Detections of Multi-Periodic Oscillations during a Circular Ribbon Flare

TL;DR

This study analyzes multi-wavelength observations of a circular-ribbon solar flare, identifying three types of oscillations with different periods, which shed light on the physical mechanisms driving flare dynamics.

Contribution

It reports the first detailed observation of three distinct oscillation types during a circular-ribbon flare, linking thermal and nonthermal processes and suggesting possible wave and reconnection origins.

Findings

Detected a 20-second QPP in X-ray, EUV, and microwave emissions.

Identified 72-second periodic jets likely caused by magnetic reconnection.

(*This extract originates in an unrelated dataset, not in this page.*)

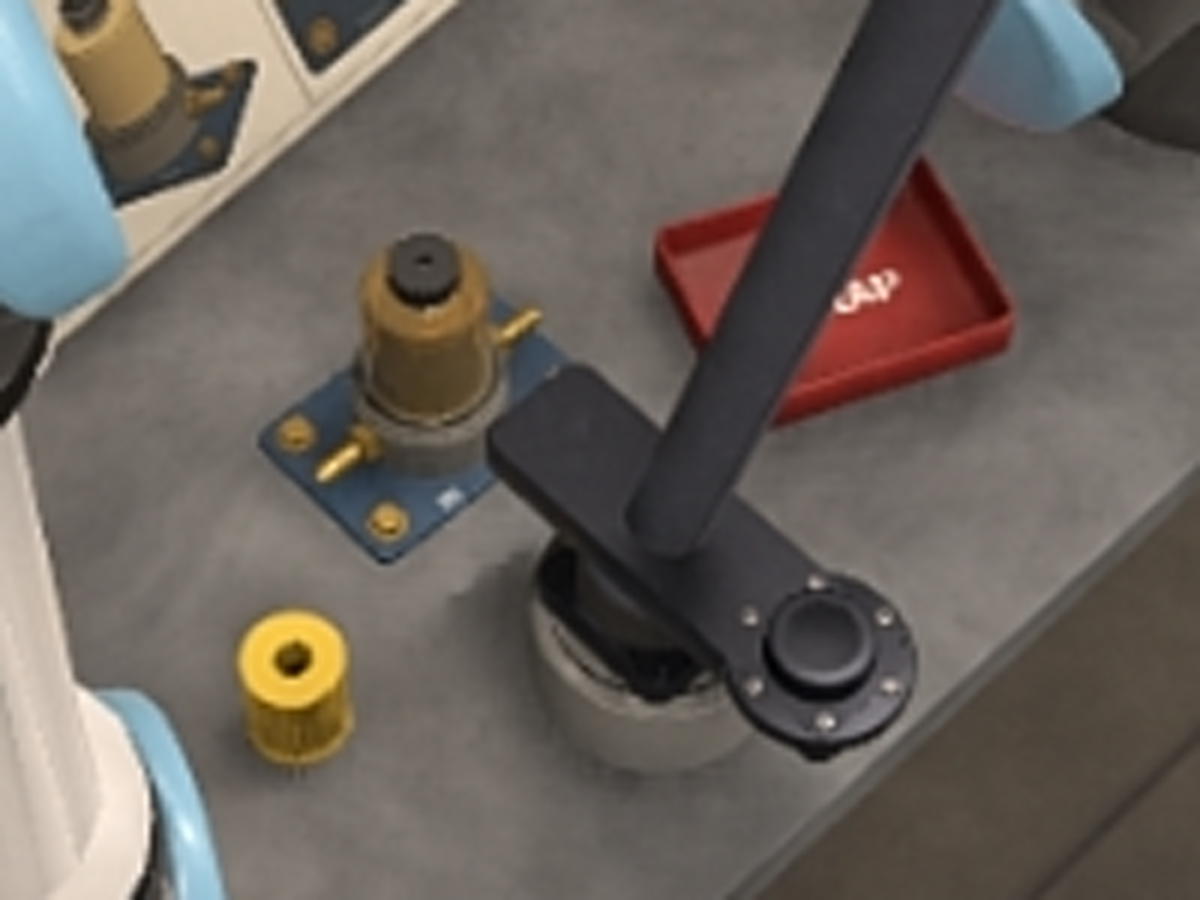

Observed a 168-second outer loop perturbation possibly triggered by a blast wave.

Abstract

We present the analysis of three kinds of oscillating behavior using multi-wavelength observations of the 10 November 2013 (SOL2013-11-10T05:14) circular-ribbon flare. This event is a typical circular-ribbon flare with an outer spine structure and homologous jets. We found three kinds of oscillations (or perturbations): i) flux oscillation (or QPP) with a dominant period of about 20 seconds in X-ray, EUV, and microwave emissions, ii) periodic jets with an intermittent cadence of around 72 seconds, iii) an outer loop perturbing half a cycle with a duration of about 168 seconds. Similar to the periodic jets that could be produced by a nonthermal process, like repeated magnetic reconnection, the flare QPP detected in the thermal emissions could have the same origin as the oscillation seen in the nonthermal emissions. The outer-loop perturbation is possibly triggered by a blast wave driven by the circular-ribbon flare, or it might be modulated by the sausage wave or the slow magnetoacoustic wave. The results obtained provide data for further numerical studies on the physical origin of the flare oscillations.